Avec le temps, ce bébé passa des bras de Raicharan à l’école, de l’école à l’université, et enfin de l’université au tribunal régional où il occupait le poste de munsiff. Raicharan, toutefois, n’avait jamais quitté le service d’Anukul devenu grand.
Mais peu après, il y eut dans la maisonnée, outre le maître, une maîtresse, et Raicharan se vit démis, au profit de cette dernière, de la plupart des charges qu’Anukul Babu lui avait confiées jusque-là.
Cependant, ses anciennes responsabilités, qui incombaient désormais à la jeune épouse, ne tardèrent pas à être avantageusement remplacées par une autre. En effet, la femme d’Anukul Babu lui donna bientôt un fils, et le petit garçon fut bien vite totalement acquis à Raicharan dont le dévouement était absolu.
Il le balançait avec un tel entrain, il le lançait en l’air avec une telle adresse, il secouait la tête sous son nez avec une telle conviction, il lui fredonnait tant d’absurdes questions sans réponses possibles que la seule vue de Raicharan jetait l’enfant dans l’extase.
Lorsque Khokā sut franchir à quatre pattes, à l’insu de tous, le seuil de la maison, riant de joie si quelqu’un essayait de l’attraper et se hâtant de trouver une cachette sûre, Raicharan s’émerveilla de sa vivacité de geste et d’esprit. Il alla voir la mère et lui dit d’un ton admiratif :
— Ma, plus tard, ton fils sera juge, et il gagnera une fortune.
Qu’il pût exister dans le monde d’autres enfants capables à cet âge de franchir à toute vitesse le seuil de la maison dépassait l’imagination de Raicharan. Seul un futur juge comme le fils d’Anukul pouvait accomplir pareil exploit.
Les premiers pas hésitants furent, eux aussi, source d’étonnement, et quand Khokā commença d’appeler sa mère « Mā », sa pisimā « Pisi » et Raicharan « Channa », celui-ci fit triomphalement part de ces réussites grandioses à tous ceux qu’il croisait.
Le plus stupéfiant dans l’affaire, lui semblait-il, c’est qu’il appelait non seulement sa mère « Mā » et sa tante « Pisi » mais aussi, mais surtout, lui, Raicharan « Channa » ! En vérité, il était difficile de comprendre d’où une telle intelligence avait pu jaillir. Aucun adulte, assurément, ne saurait jamais manifester une telle puissance d’esprit, et on ne voit pas comment, en fût-il capable, cet adulte pourrait rivaliser avec lui pour obtenir un poste de juge.

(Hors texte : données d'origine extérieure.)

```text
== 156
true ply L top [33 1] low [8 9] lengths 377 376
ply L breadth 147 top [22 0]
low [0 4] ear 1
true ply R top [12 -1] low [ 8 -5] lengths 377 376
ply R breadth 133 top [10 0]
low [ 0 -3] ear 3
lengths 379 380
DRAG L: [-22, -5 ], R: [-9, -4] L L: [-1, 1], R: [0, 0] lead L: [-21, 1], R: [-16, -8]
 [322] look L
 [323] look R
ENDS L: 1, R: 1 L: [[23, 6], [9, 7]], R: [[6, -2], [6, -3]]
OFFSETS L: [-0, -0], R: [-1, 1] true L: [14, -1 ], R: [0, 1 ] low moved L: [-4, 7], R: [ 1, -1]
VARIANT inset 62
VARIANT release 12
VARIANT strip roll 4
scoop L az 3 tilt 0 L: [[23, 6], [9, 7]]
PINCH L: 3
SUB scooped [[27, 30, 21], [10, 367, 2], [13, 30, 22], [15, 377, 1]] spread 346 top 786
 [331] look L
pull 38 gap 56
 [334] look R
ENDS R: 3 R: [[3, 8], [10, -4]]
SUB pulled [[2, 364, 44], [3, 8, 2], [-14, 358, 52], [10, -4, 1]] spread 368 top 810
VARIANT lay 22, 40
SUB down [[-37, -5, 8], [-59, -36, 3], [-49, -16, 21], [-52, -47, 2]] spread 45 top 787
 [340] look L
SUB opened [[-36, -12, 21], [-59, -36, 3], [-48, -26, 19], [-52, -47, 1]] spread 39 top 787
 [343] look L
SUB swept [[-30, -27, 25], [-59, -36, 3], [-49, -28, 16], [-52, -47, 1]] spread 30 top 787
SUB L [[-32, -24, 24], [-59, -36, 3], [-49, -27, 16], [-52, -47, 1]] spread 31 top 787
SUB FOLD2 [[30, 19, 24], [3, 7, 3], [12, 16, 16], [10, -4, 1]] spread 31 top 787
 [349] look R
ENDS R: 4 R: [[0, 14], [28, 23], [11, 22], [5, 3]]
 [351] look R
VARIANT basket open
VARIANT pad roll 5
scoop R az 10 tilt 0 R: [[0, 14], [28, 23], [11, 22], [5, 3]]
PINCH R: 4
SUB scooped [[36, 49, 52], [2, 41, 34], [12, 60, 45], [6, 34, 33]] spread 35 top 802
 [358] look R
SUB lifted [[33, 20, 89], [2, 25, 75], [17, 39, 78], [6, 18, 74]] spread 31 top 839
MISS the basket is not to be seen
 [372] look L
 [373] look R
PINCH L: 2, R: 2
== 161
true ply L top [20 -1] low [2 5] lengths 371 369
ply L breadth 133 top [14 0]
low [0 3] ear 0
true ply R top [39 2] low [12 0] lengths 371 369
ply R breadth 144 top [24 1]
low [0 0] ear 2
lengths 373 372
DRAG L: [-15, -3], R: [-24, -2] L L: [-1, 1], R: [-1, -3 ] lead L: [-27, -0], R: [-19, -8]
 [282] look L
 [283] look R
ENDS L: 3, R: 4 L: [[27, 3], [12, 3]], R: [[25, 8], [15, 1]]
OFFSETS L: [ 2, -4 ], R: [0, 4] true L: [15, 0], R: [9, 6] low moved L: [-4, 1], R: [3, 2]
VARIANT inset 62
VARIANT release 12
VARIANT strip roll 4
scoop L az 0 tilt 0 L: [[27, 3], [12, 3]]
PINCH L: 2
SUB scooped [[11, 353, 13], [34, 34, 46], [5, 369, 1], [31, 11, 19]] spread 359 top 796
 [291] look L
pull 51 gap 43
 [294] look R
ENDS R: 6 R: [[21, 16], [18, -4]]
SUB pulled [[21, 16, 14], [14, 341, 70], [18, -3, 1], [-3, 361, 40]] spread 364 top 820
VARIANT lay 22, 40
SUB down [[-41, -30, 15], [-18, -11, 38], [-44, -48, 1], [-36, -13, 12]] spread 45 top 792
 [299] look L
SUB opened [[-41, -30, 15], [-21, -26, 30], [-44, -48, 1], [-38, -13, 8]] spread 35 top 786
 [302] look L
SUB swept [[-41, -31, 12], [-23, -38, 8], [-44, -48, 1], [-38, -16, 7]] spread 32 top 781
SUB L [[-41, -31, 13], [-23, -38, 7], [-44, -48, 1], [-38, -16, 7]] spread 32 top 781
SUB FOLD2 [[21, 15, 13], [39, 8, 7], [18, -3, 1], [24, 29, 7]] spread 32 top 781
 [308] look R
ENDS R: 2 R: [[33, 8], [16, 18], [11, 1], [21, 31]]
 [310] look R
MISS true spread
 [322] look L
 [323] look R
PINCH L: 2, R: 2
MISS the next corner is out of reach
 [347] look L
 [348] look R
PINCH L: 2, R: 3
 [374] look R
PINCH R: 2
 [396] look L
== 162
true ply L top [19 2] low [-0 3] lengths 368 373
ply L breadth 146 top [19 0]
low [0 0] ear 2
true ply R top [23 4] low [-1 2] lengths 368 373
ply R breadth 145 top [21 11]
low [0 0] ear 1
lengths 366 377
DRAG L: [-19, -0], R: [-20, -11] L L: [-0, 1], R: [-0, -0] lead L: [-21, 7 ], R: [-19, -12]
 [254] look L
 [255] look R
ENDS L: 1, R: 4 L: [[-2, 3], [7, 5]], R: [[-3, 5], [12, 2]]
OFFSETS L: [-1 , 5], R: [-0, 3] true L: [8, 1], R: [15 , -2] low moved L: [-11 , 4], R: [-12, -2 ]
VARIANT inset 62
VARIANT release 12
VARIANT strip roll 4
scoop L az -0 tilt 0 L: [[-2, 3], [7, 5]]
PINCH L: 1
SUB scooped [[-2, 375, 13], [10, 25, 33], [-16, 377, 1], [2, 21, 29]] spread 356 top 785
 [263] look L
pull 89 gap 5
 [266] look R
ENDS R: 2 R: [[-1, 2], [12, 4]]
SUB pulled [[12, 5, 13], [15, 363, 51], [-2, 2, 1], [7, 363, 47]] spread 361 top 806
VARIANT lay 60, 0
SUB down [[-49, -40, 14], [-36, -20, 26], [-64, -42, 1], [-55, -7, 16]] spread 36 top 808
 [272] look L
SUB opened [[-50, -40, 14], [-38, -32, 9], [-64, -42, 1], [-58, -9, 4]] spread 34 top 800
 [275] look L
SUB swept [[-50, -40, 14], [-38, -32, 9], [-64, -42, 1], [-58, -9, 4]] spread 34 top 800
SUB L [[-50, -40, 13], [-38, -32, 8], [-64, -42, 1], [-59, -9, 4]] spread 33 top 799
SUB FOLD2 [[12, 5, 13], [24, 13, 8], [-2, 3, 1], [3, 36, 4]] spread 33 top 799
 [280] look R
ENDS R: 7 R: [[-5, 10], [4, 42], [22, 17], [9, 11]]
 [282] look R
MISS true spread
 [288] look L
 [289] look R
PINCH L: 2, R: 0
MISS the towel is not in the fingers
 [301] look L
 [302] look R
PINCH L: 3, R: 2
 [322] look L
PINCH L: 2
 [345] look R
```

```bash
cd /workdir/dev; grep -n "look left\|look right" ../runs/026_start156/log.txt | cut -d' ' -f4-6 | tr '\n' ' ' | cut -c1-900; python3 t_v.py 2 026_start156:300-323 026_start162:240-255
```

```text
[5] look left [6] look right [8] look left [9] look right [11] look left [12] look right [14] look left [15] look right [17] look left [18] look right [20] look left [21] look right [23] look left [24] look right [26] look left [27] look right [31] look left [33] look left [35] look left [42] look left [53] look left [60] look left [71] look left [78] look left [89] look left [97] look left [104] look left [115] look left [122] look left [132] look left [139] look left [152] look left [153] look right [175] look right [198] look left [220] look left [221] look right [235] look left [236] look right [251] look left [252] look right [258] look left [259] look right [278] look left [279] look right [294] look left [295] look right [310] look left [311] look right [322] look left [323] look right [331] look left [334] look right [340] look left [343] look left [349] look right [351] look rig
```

Raicharan se vit bientôt obligé de se mettre un licou pour faire le cheval, ou encore de s’improviser lutteur et de se battre avec le petit garçon : alors, malheur à lui s’il ne se laissait pas vaincre et jeter à terre !
Entre-temps, Anukul avait été muté dans un district de la Padma. Il avait rapporté de Calcutta une petite charrette à bras pour son fils. Après avoir revêtu l’enfant d’habits princiers : tunique de soie, toque brodée d’or, bracelets et anneaux de cheville en or, Raicharan l’emmenait deux fois par jour prendre l’air dans sa charrette.
La saison des pluies arriva. Telle une ogresse affamée, la Padma commença d’engloutir champs de blé, jardins et villages. Touffes de kash et bosquets de tamaris furent bientôt submergés. Tout autour montait, assourdissant, avec le grondement inquiétant du fleuve, le bruit des flots qui venaient, pour la ronger, se briser continûment sur la berge ; à voir les montagnes d’écume se précipiter, on sentait à quel point le courant était devenu fort.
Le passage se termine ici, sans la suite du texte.